I could write that I am exactly like my father but you wouldn’t understand what I mean because you don’t know who he is. I can’t write in the pamphlet that the problem I face with the people in my life is exactly the problem my father has had with my mother because she never really understood who he was and she never could incite him because she never believed in him, and I can’t write in the pamphlet that my fear is that I will become him and his bitterness will be my bitterness and it will ruin me too. I can’t write those things in the pamphlet because you will not see my face when I’m telling you this and you will not sense the hidden fear of my life through my eyes. I could tell you that I wish of a life worth writing about but you wouldn’t understand me because chances are you don’t see the same world as I do and you haven’t read the same books that I have.
The most magnificent people are the people that challenge our beliefs, the ones that change our theories about the world. The ones that break the silence between what we say and what we wish we could say but are too afraid to speak, the ones that realize all the things that I have mentioned without us saying a word.

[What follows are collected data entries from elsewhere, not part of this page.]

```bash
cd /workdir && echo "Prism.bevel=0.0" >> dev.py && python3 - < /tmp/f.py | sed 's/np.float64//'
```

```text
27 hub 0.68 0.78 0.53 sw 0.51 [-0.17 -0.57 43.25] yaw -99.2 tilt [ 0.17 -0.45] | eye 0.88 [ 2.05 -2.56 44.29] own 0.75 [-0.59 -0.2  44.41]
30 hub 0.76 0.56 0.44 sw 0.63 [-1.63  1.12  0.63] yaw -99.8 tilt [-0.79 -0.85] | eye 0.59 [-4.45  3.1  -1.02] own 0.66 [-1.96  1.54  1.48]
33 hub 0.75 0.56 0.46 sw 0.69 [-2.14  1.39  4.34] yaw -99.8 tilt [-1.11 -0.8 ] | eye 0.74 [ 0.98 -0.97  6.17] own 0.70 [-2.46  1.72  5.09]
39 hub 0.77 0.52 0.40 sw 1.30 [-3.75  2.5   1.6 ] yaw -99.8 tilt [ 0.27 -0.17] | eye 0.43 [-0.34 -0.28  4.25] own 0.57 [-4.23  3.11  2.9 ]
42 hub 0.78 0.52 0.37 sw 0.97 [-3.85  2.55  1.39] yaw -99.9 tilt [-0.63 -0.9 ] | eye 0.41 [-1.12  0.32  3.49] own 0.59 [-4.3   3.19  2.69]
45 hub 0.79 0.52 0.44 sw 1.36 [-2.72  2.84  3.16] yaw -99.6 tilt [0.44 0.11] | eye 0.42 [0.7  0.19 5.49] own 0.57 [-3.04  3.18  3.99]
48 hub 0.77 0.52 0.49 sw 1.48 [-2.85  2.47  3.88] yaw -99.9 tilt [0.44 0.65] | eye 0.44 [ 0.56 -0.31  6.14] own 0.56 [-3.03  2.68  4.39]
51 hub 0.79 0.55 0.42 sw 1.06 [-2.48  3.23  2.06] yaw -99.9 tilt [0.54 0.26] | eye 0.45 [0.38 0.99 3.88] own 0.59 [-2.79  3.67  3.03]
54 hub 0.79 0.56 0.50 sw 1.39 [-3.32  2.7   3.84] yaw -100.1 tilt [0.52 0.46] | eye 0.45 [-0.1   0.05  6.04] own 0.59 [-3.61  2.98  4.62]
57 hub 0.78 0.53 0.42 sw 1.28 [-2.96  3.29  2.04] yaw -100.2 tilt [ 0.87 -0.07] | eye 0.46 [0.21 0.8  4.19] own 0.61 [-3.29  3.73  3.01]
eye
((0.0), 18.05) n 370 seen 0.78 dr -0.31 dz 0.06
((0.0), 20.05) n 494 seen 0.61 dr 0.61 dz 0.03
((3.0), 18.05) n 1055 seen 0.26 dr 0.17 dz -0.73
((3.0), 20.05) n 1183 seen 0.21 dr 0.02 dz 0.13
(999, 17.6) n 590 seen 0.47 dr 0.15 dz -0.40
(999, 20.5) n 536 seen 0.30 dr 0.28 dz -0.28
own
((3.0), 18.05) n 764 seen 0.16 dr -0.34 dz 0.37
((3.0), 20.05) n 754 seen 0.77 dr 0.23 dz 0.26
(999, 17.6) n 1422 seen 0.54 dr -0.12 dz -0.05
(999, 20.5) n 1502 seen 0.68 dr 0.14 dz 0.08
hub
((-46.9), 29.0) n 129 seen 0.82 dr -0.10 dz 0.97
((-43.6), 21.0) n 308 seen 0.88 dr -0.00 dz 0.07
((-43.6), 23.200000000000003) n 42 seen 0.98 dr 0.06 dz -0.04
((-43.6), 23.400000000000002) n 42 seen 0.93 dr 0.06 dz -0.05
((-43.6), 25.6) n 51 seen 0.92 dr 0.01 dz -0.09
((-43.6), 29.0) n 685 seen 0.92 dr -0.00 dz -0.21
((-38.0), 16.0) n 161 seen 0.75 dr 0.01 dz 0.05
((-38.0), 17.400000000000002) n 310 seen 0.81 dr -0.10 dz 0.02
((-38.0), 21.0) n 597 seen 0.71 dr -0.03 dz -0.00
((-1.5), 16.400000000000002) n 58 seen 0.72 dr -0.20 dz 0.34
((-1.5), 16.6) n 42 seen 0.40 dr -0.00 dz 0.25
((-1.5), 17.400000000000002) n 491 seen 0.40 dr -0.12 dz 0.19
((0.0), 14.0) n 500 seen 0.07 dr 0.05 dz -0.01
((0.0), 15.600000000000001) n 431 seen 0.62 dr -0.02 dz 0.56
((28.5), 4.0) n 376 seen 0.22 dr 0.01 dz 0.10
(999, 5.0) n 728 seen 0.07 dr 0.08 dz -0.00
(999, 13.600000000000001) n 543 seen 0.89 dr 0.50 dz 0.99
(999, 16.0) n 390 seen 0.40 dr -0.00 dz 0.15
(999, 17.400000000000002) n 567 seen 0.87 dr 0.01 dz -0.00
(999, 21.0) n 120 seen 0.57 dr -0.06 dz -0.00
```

The ones that understand that I am impatient and hopeful, and that I pretend to be calmer than I actually am, the ones that understand my incalculable belief in art. The people that will understand my obsession with the theatre or the ballet. The people that will accept my flaws as I have accepted them. The ones that will apprehend my boredom with apathetic beings.
One thing is for sure; no time will be wasted. There are many things that I am but lackadaisical is not one of them. So welcome or goodbye. Depending on who you are.